Bertrand Tavernier • Director
"A romantic thriller set in the 16th century”
by Fabien Lemercier
Flanked by his young actors (Mélanie Thierry, Grégoire Leprince-Ringuet, Gaspard Ulliel and Raphaël Personnaz), screenwriter Jean Cosmos, DoP Bruno de Keyzer, composer Philippe Sarde and producer Eric Heumann, Bertrand Tavernier talked at a press conference about the genesis of The Princess of Montpensier [+see also:
film profile], shown in competition at the 63rd Cannes Film Festival.
When did your love for this love story The Princess of Montpensier begin?
Bertrand Tavernier: The project was offered to me by producer Eric Heumann, who gave me an initial treatment. I then read the short story by Madame de La Fayette and I saw in it the opportunity to make a romantic film which really touched me. I then went to meet Jean Cosmos so we could launch into this adventure, write and explore that era (which we knew nothing about) and its characters.
Was the love story the only aspect that interested you?
I was attracted by the complexity of the characters involved, in particular the Count of Chabannes, played by Lambert Wilson, and also the opportunity for discovering that era and its characters.
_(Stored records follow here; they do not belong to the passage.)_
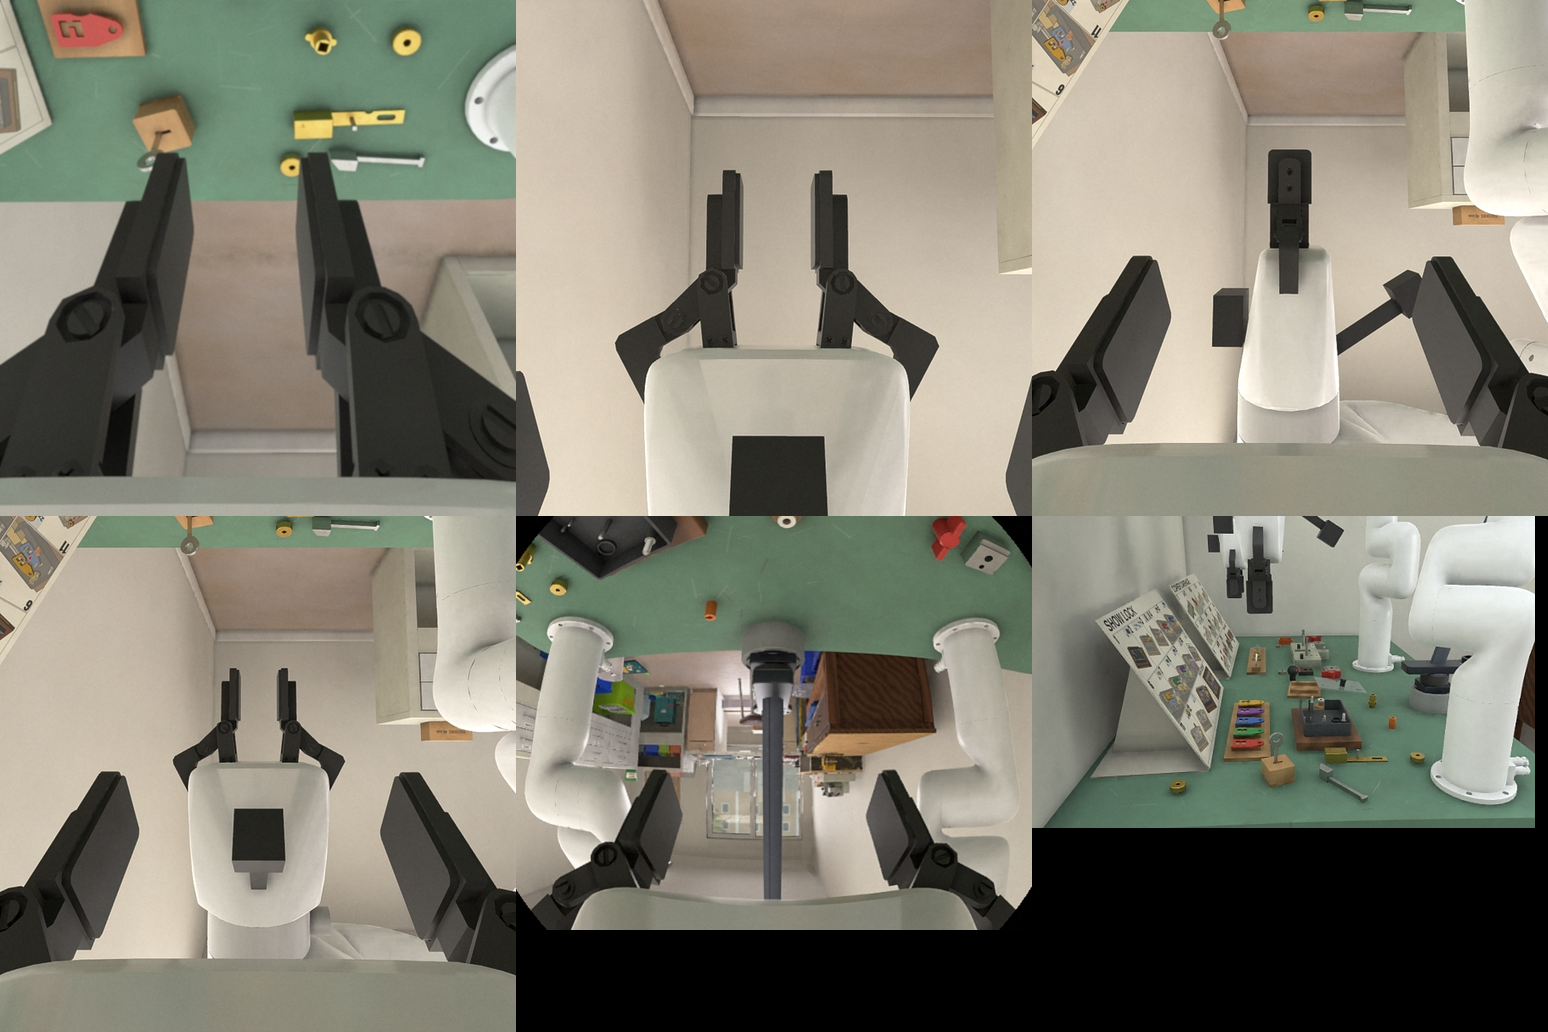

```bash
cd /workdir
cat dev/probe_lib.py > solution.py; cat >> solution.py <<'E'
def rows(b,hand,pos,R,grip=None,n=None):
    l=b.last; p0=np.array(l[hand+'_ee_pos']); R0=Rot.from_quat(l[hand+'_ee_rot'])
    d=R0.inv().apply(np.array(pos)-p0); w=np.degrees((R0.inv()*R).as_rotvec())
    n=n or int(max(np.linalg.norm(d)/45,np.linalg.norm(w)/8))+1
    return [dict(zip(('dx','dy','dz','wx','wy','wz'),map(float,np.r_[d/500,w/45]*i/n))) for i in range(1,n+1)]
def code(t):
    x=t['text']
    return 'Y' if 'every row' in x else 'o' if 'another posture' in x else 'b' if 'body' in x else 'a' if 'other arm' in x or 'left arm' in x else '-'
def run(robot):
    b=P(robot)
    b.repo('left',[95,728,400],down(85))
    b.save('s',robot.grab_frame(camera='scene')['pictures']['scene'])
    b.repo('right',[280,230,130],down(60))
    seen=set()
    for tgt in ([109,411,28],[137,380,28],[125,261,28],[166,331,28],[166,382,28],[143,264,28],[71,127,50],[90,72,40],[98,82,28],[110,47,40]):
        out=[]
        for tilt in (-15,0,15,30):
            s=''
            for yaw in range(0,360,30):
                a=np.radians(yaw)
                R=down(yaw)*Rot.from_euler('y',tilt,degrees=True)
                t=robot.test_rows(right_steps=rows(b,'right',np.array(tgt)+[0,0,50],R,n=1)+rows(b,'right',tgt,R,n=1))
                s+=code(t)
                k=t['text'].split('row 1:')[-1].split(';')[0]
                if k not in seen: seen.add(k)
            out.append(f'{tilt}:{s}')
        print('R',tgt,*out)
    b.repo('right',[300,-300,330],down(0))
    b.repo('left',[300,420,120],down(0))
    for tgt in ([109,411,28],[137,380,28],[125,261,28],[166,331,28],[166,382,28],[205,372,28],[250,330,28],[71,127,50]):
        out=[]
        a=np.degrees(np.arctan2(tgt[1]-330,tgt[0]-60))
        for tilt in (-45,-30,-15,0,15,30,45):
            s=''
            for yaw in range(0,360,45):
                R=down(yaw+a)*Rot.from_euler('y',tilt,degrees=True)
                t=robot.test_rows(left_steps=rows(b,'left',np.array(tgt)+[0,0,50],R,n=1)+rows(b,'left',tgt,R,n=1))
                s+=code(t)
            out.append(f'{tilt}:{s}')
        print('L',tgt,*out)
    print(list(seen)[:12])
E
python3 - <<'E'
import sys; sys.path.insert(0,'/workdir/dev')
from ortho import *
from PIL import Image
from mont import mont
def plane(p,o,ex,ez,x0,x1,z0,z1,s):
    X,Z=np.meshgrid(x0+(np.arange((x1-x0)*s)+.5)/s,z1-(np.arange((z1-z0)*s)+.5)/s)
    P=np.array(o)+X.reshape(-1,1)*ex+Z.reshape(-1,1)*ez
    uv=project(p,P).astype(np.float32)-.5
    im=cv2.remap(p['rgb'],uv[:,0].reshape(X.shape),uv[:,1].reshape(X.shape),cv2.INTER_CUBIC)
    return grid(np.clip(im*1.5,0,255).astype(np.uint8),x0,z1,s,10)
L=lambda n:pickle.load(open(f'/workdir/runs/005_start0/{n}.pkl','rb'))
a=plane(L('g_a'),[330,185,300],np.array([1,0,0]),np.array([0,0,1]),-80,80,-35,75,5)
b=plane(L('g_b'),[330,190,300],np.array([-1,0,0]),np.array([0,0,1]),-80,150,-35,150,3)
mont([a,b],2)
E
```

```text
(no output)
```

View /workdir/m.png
All my films have been made with the aim of discovering something. But the love story was the core of the film.
Could the film be described as a feminist reinterpretation of history?
I was very moved by the fate of that woman, I wanted to defend her and understand her. The film had to adopt her point of view without imposing it. In that sense, it is undoubtedly rather feminist. As we were writing the screenplay, to our horror we discovered how brutally women were treated during that era and we wanted to show this.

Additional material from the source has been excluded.